Soledades en tiempos de pandemia
LAUSANNE, Suiza
Cuando hace veinte años empezaba a residir en París, me llamó la atención el dato de que en esa ciudad se encuentra, en proporción, la mayor cantidad de departamentos habitados por un solo individuo. Cuando uno pasea como turista en aquella ciudad emblemática, el ambiente morne (mezcla de tristeza y melancolía) parisino pasa por ser parte de la nostalgia que hace a la singularidad de la ciudad. Pero cuando uno se establece allí, la ciudad entera parece sufrir, de alguna manera extraña, de soledad. Fue por entonces que el gobierno laborista del Reino Unido intentó por su parte encontrar un remedio al mismo problema con la creación del Ministerio de la Felicidad, que refleja la voluntarista pretensión de atender o aplacar la soledad de los ciudadanos. Todos los estudios confirman que las enfermedades asociadas al "trastorno" de la soledad cuestan mucho dinero a las arcas de la salud pública. Sin embargo, ¿puede la soledad ser considerada un trastorno? ¿Es un objeto extraño a la persona, una especie de virus que vendría de repente a poseer su subjetividad desde afuera?
En estos tiempos de pandemia son muchas y variadas las oportunidades en las que he sido invitado a intervenir como filósofo a propósito de esta cuestión. En los colegios se hace evidente que el período de aislamiento, el distanciamiento y las restricciones de todo tipo están produciendo en los chicos reacciones cuyas consecuencias son difíciles de calcular. Hay sobrada evidencia, sin embargo, de que algo del orden de un íntimo sufrimiento se instala en ellos. En este contexto, parece indicado tomar nota de algunos aspectos de orden filosófico y existencial en relación con la soledad.
"Quizá también haya que amar la soledad para conseguir no estar solo", escribe Marguerite Yourcenar en Con los ojos abiertos. Para detenernos en esta paradoja, tenemos que evitar la concepción corriente de la soledad, que ve en ella un movimiento de repliegue del yo, el yo entendido como una isla, cerrado en sí mismo. En verdad, no se podría hablar de un yo aislado, pues la idea de soledad absoluta solo puede concebirse en la ficción. El lamento habitual de "estar solo en el mundo" es elocuente como expresión del sentimiento, pero no refleja de modo suficiente lo que acontece, en la medida en que solo se puede existir bajo la premisa de un "estar con los otros". Inclusive a pesar nuestro, uno está o es siempre con los otros. No solo como un estar o un ser "el uno para el otro", sino también cuando estamos uno contra el otro o uno sin el otro. Esta relación se establece inclusive en el caso de la indiferencia de unos hacia otros. Desde esta perspectiva, estar solo es algo así como un modo deficiente del estar con, como señala Martin Heidegger en el muy citado párrafo 26 de Ser y tiempo.

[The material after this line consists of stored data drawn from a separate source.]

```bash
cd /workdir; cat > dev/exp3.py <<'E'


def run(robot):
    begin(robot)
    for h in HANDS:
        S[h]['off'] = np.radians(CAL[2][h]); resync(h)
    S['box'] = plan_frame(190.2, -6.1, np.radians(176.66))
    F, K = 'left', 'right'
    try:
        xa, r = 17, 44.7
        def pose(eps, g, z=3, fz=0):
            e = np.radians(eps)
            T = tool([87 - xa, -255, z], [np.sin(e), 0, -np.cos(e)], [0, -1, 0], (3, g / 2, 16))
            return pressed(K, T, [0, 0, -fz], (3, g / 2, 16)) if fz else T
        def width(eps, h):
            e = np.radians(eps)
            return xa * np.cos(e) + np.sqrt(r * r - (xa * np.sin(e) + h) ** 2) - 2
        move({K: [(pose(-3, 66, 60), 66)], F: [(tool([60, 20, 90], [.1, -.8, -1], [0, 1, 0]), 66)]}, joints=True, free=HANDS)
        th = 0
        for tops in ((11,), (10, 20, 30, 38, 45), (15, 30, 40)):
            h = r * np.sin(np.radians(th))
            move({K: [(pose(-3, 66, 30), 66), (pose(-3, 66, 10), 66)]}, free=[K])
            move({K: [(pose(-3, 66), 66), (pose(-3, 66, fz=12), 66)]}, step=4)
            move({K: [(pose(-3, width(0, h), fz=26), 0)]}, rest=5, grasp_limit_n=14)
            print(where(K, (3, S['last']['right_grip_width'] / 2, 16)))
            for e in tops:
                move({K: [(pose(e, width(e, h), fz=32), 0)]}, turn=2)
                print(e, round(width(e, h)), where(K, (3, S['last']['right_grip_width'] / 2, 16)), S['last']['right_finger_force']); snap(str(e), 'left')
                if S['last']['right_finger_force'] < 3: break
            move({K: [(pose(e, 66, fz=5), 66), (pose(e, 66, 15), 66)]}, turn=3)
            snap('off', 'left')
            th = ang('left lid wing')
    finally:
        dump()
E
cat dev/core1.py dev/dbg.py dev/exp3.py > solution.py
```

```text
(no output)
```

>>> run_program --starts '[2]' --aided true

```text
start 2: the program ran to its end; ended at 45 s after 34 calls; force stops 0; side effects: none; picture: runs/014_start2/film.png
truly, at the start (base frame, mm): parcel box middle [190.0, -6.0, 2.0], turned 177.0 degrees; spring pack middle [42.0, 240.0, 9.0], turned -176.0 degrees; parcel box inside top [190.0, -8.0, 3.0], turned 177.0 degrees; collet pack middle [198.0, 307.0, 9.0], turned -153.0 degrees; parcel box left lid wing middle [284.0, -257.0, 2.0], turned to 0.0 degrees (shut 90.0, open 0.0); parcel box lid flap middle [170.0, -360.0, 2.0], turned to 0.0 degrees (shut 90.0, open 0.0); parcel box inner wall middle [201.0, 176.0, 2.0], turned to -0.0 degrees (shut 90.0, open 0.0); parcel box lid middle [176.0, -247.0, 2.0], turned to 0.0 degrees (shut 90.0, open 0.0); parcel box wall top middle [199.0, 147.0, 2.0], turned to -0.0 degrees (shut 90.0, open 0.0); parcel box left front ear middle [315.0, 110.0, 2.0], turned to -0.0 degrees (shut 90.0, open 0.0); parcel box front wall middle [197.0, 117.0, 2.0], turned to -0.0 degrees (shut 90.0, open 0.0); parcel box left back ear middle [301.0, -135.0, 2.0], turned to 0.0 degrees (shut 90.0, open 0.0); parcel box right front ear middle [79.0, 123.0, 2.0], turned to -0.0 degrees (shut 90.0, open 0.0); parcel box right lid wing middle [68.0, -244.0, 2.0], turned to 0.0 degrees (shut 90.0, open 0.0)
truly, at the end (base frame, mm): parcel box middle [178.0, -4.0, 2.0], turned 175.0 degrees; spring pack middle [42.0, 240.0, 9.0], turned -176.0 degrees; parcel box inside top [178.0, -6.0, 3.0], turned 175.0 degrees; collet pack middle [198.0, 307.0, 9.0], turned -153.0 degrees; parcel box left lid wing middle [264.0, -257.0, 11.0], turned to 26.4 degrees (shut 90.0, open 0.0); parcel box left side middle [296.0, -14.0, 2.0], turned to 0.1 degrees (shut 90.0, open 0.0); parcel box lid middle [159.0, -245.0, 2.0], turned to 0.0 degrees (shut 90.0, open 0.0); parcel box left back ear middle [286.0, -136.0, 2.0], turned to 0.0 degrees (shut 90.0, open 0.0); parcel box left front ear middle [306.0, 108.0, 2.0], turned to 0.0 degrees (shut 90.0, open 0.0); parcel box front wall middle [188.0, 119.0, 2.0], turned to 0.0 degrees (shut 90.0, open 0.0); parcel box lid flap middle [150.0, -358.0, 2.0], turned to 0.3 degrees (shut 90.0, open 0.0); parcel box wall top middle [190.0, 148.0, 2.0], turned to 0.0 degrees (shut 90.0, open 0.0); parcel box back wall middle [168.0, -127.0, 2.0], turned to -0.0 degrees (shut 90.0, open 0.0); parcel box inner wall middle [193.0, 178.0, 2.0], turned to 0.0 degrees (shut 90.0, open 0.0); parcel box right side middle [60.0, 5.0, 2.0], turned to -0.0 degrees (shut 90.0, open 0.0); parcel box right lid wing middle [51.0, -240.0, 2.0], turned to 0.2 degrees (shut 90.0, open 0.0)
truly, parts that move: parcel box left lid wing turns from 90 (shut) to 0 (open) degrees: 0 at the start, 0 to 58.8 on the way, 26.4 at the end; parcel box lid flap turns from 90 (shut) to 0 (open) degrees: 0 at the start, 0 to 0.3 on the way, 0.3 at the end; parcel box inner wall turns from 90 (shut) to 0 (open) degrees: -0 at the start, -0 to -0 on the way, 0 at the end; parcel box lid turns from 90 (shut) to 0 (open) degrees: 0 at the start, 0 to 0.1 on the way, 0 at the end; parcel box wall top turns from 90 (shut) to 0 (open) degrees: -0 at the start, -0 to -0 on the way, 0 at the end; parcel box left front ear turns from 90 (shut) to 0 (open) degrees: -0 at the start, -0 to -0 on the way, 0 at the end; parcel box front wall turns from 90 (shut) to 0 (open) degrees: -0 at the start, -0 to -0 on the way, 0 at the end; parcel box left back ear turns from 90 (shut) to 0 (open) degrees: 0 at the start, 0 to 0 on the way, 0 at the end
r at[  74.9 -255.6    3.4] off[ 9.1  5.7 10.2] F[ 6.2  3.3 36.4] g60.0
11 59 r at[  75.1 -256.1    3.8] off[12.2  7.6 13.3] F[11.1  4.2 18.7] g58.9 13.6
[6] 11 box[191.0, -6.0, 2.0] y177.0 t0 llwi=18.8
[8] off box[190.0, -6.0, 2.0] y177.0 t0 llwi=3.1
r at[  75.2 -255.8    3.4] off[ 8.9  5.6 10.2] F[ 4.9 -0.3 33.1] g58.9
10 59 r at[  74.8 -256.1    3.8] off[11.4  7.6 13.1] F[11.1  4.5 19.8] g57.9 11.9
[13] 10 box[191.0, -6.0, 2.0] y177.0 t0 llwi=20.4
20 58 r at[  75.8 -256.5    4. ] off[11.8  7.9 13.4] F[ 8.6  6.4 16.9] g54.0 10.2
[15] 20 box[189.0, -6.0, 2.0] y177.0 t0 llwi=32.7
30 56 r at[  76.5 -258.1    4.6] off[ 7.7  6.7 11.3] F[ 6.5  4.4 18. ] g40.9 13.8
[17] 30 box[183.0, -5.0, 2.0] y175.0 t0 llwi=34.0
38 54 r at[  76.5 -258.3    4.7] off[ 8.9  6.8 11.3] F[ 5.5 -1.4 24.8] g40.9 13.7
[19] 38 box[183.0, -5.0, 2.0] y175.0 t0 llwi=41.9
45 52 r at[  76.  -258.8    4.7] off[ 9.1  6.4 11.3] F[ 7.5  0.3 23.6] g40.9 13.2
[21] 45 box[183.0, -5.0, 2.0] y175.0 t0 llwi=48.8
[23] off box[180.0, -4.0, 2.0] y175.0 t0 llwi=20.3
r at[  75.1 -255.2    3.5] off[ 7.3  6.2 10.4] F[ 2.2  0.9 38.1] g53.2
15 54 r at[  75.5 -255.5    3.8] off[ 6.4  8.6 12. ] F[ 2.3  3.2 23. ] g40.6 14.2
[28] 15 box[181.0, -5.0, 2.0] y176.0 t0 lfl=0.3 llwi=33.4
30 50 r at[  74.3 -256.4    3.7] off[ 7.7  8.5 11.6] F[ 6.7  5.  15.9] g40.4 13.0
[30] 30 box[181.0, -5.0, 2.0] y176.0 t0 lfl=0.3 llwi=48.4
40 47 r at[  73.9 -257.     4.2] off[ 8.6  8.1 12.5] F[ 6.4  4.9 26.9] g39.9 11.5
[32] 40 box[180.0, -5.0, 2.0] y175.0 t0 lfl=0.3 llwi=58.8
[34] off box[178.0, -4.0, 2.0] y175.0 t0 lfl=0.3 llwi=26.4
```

El sentimiento de estar encerrado, aislado y hasta oprimido por la ausencia del otro se ve reforzado por el persistente modo de pensar que la filosofía denota hace siglos y que consiste en presuponer antes que nada un sujeto aislado para preguntarse en un segundo momento cómo podría este salir de su interioridad enclaustrada. Resulta sintomático que esa sensación de aislamiento no se disipe al caminar por veredas atestadas de gente, unos al lado de los otros; es decir, por el trato cotidiano e impersonal con los demás. Al contrario, moverse sin cesar entre muchos que al final no representan más que número sin rostro, signa la huida que nos lleva a esquivar las preguntas decisivas. Terminamos así conformándonos con preguntas pequeñas, sucedáneas. Y cuando la pregunta carente de vuelo se instala, el sentimiento de estar aislado se arraiga todavía más.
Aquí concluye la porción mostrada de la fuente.